Panel-based syndicated research also carries sampling limitations. Nielsen’s TV ratings panel historically undercounted younger and multicultural audiences, a gap the company has worked to correct through panel rebalancing and streaming integrations.
How Marketers Use Syndicated Research
- Market sizing: Estimating total addressable market before entering a new category
- Share tracking: Monitoring month-over-month market share shifts in response to pricing or promotional changes
- Media planning: Using audience measurement data to allocate budget across channels and dayparts
- Innovation pipeline: Identifying white space in a category by tracking consumer unmet needs across trend reports
- Retail negotiations: Using category data to justify shelf space or promotional support requests to retail buyers
A brand marketing team at a mid-size CPG company might subscribe to a retail measurement service ($80,000/year), a consumer panel for household penetration data ($60,000/year), and a quarterly brand equity tracker ($40,000/year). That $180,000 annual investment replaces research that would cost $1.5 million or more to replicate through custom studies, while also delivering the longitudinal trend data that one-off studies cannot provide.
For brands building out a structured consumer insights function, syndicated research typically forms the baseline intelligence layer. Custom research fills the gaps. Together, they support evidence-based positioning that drives campaign effectiveness and reduces the risk in product and messaging decisions. Understanding where syndicated data ends and proprietary insight begins is a core competency for any serious market research operation.
Frequently Asked Questions
What is syndicated research?
Syndicated research is pre-packaged market intelligence collected by a third-party firm and sold to multiple subscribers simultaneously. Each subscriber pays a share of the total study cost in exchange for access to standardized datasets covering areas such as consumer behavior, brand health, retail sales performance, or media audiences.
What is the difference between syndicated and custom research?
Syndicated research is pre-built data sold to multiple buyers at a shared cost, available immediately on subscription. Custom research is designed specifically around one client’s questions, is proprietary to that brand, and typically requires 8 to 16 weeks for fieldwork.
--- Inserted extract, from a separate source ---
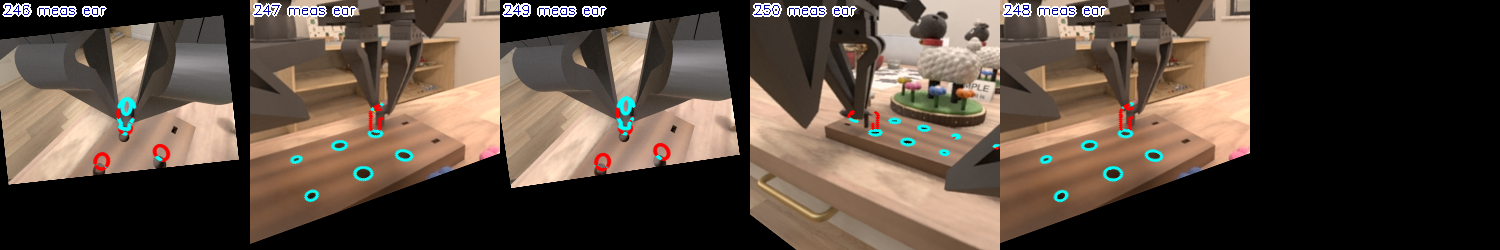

Syndicated research is faster and cheaper; custom research is more specific and confidential.
What are examples of syndicated research providers?
The major providers include NielsenIQ (retail measurement and consumer panels), Kantar (brand equity tracking through its BrandZ database), Mintel and Euromonitor (category and consumer trend reports), and IBISWorld (industry-level market analysis). Each operates on a subscription model where the same data is licensed to multiple clients.
How much does syndicated research cost?
Syndicated research subscriptions typically range from $5,000 to $150,000 per year depending on the data type, geographic coverage, and provider. A single category report from Mintel costs approximately $4,500. Enterprise subscriptions covering retail measurement across multiple categories can reach six figures annually, though that cost still represents a fraction of what equivalent custom research would require.
Who uses syndicated research?
Brand managers, market researchers, strategy teams, and media planners at consumer packaged goods companies, retailers, media companies, advertising agencies, and financial analysts all use syndicated research. It is most common in categories with heavy consumer data infrastructure: food and beverage, personal care, media and entertainment, and retail.